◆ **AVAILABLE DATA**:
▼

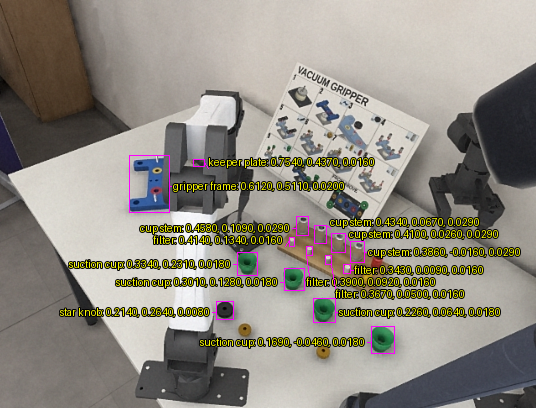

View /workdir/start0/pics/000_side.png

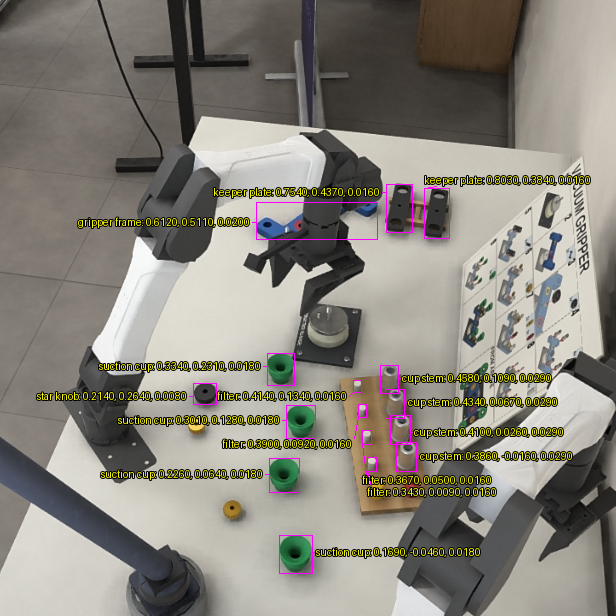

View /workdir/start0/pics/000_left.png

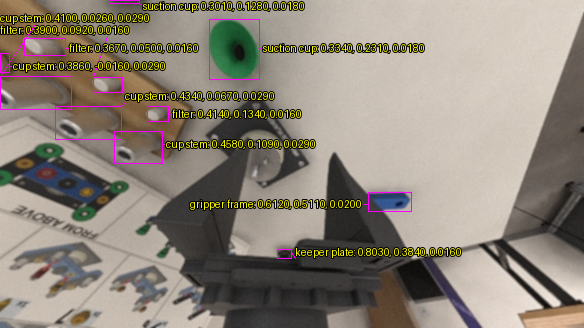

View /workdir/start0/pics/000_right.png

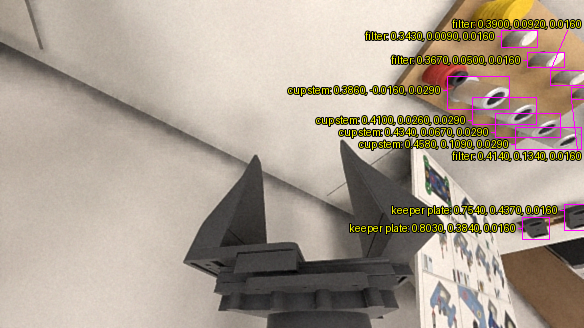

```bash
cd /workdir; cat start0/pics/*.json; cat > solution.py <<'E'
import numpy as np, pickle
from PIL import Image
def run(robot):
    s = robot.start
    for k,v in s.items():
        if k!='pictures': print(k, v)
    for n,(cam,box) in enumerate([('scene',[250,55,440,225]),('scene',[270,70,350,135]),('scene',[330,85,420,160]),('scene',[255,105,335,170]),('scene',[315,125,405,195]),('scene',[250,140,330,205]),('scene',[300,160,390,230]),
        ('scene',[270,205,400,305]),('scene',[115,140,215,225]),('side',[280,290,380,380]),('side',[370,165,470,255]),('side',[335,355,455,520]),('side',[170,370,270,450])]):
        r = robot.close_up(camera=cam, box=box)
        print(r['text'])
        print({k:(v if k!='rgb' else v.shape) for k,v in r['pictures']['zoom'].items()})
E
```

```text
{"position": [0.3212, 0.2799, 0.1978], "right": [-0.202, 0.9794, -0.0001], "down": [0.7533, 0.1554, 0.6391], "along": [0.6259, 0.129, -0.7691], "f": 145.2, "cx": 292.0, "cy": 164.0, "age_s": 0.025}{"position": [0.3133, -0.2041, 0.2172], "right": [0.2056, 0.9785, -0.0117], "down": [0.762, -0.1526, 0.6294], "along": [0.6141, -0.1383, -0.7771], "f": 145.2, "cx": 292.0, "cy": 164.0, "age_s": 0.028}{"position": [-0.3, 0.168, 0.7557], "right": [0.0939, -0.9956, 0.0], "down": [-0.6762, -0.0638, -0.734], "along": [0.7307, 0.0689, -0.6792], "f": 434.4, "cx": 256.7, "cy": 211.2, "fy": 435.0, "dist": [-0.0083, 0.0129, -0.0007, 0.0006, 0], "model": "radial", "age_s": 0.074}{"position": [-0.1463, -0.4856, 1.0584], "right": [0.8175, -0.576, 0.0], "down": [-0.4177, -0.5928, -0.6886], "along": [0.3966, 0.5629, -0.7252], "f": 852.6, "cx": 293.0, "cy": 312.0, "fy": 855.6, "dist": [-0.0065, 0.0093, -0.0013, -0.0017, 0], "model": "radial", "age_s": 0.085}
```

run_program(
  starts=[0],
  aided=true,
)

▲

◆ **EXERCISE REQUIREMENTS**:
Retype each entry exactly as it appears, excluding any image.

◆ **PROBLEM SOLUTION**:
View /workdir/start0/pics/000_side.png


View /workdir/start0/pics/000_left.png


View /workdir/start0/pics/000_right.png


```bash
cd /workdir; cat start0/pics/*.json; cat > solution.py <<'E'
import numpy as np, pickle
from PIL import Image
def run(robot):
    s = robot.start
    for k,v in s.items():
        if k!='pictures': print(k, v)
    for n,(cam,box) in enumerate([('scene',[250,55,440,225]),('scene',[270,70,350,135]),('scene',[330,85,420,160]),('scene',[255,105,335,170]),('scene',[315,125,405,195]),('scene',[250,140,330,205]),('scene',[300,160,390,230]),
        ('scene',[270,205,400,305]),('scene',[115,140,215,225]),('side',[280,290,380,380]),('side',[370,165,470,255]),('side',[335,355,455,520]),('side',[170,370,270,450])]):
        r = robot.close_up(camera=cam, box=box)
        print(r['text'])
        print({k:(v if k!='rgb' else v.shape) for k,v in r['pictures']['zoom'].items()})
E
```

```text
{"position": [0.3212, 0.2799, 0.1978], "right": [-0.202, 0.9794, -0.0001], "down": [0.7533, 0.1554, 0.6391], "along": [0.6259, 0.129, -0.7691], "f": 145.2, "cx": 292.0, "cy": 164.0, "age_s": 0.025}{"position": [0.3133, -0.2041, 0.2172], "right": [0.2056, 0.9785, -0.0117], "down": [0.762, -0.1526, 0.6294], "along": [0.6141, -0.1383, -0.7771], "f": 145.2, "cx": 292.0, "cy": 164.0, "age_s": 0.028}{"position": [-0.3, 0.168, 0.7557], "right": [0.0939, -0.9956, 0.0], "down": [-0.6762, -0.0638, -0.734], "along": [0.7307, 0.0689, -0.6792], "f": 434.4, "cx": 256.7, "cy": 211.2, "fy": 435.0, "dist": [-0.0083, 0.0129, -0.0007, 0.0006, 0], "model": "radial", "age_s": 0.074}{"position": [-0.1463, -0.4856, 1.0584], "right": [0.8175, -0.576, 0.0], "down": [-0.4177, -0.5928, -0.6886], "along": [0.3966, 0.5629, -0.7252], "f": 852.6, "cx": 293.0, "cy": 312.0, "fy": 855.6, "dist": [-0.0065, 0.0093, -0.0013, -0.0017, 0], "model": "radial", "age_s": 0.085}
```

run_program(
  starts=[0],
  aided=true,
)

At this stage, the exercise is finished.